Ende November wird die Stadt Prag ihren kleinen Krieg haben. Seit Monaten berichten die tschechischen Medien über Sicherheitsübungen: da wird gehüpft, dort wird gesprungen und geschossen, hier wird Straßenkampf gegen Randalierer geübt, dieser und jener Überschallflugzeugtyp wird über unseren Köpfen sausen. All diese Informationen deuten mehr auf eine Kriegserklärung hin als auf die Austragung eines historischen NATO-Gipfeltreffens. Ja, wenn Staatsoberhäupter aus 45 Ländern sich in einer Stadt treffen, dann darf die Sicherheit bestimmt nicht auf leichte Schulter genommen werden. Das halten die meisten Bürger eines demokratischen Landes und eines NATO-Mitgliedsstaates ohnehin für selbstverständlich. Gleiches gilt für den Rücktritt des Innenministers, falls er und seine Männer bei der Gewährleistung der Sicherheit versagen sollten.

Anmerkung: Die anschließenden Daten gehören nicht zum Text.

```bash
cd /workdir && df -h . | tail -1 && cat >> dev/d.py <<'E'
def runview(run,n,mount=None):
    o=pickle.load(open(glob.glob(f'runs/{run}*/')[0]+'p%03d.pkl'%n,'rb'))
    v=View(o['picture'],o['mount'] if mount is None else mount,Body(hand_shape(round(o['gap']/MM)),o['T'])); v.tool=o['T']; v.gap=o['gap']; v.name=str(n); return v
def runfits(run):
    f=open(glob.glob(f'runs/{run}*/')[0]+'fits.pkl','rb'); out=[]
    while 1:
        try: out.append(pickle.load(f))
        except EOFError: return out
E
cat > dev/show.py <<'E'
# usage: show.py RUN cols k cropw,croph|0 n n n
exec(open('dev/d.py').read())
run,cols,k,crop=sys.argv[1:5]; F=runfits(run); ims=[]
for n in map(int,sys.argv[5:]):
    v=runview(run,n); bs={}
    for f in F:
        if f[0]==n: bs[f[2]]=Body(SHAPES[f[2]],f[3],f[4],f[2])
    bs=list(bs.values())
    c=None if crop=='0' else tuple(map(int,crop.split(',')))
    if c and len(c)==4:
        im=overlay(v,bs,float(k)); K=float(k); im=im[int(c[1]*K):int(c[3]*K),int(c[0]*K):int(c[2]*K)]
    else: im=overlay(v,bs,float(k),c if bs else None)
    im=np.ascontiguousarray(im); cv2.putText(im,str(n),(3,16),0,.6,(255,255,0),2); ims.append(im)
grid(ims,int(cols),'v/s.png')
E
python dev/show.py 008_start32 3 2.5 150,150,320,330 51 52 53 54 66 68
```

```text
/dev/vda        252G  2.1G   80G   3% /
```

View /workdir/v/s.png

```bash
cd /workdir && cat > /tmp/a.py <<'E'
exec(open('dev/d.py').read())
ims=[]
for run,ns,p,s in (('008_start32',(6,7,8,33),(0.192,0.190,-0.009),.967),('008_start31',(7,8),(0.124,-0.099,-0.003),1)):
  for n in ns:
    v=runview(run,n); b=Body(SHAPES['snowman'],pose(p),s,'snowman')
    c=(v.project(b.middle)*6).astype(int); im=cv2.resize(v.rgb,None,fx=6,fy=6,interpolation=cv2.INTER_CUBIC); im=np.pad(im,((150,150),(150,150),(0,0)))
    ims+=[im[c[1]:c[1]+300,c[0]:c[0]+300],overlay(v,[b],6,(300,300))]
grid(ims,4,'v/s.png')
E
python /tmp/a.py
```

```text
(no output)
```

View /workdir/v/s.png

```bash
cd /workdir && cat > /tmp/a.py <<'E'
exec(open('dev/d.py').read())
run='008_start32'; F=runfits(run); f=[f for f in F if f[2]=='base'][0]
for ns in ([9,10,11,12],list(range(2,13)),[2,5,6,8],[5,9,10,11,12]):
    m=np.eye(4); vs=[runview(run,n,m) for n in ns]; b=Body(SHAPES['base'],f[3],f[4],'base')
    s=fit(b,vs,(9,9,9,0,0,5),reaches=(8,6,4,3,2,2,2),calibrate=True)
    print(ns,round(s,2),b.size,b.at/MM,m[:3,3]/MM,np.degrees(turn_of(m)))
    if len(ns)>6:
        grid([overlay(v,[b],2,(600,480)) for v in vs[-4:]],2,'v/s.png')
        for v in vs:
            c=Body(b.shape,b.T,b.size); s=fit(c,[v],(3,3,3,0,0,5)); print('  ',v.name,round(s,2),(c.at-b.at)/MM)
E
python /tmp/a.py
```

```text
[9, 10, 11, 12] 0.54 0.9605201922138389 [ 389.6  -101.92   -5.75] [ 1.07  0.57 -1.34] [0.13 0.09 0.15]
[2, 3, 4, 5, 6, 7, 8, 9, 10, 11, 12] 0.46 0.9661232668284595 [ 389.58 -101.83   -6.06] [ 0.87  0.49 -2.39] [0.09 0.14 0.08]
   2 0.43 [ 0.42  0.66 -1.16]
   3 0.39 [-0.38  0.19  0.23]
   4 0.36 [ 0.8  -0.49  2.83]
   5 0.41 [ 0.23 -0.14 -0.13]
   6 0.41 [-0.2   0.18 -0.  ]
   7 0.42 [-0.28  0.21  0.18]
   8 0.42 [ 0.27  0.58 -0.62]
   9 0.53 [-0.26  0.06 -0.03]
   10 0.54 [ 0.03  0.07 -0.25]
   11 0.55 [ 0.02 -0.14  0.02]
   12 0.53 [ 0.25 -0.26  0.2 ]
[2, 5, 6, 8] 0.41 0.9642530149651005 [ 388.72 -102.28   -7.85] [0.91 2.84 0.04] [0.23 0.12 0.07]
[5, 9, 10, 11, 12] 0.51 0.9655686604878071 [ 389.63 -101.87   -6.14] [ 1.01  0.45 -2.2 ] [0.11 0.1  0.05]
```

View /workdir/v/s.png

Polizei bereitet sich vor (Foto: CTK)
Prag ist anders. Anstatt auf die Bedeutung dieses historischen Gipfeltreffens sowie auf die große Chance hinzuweisen, die Tschechien bei seiner Ausrichtung bekommt, werden die Bürger mit spitzfindigen Sicherheitsdetails überschüttet, die ihnen im Endeffekt nicht viel bringen. Die Anweisungen des Innenministeriums, wie sich der brave Bürger in den Tagen des Gipfeltreffens zu benehmen hat, können einen fast beleidigen: "Setzen Sie die Geduld der Polizisten nicht auf Probe", "Die Polizei wird ihren persönlichen Wünschen, auch wenn diese wichtig sind, nicht nachkommen" oder gar, etwa im Falle von Krawallen, "es handelt sich um keinen Film, sondern um eine reale Gefahr für ihre Person". Die Kinder sollen gar aus der erwarteten Hölle geschafft werden, das Gipfeltreffen könnte überhaupt außerhalb Prags stattfinden, und - wie der Regierungsbeauftragte für den Gipfel Alexander Vondra meinte - die Prager könnten ja einstweilen in die Shoppingzentren am Rande der Stadt einkaufen gehen.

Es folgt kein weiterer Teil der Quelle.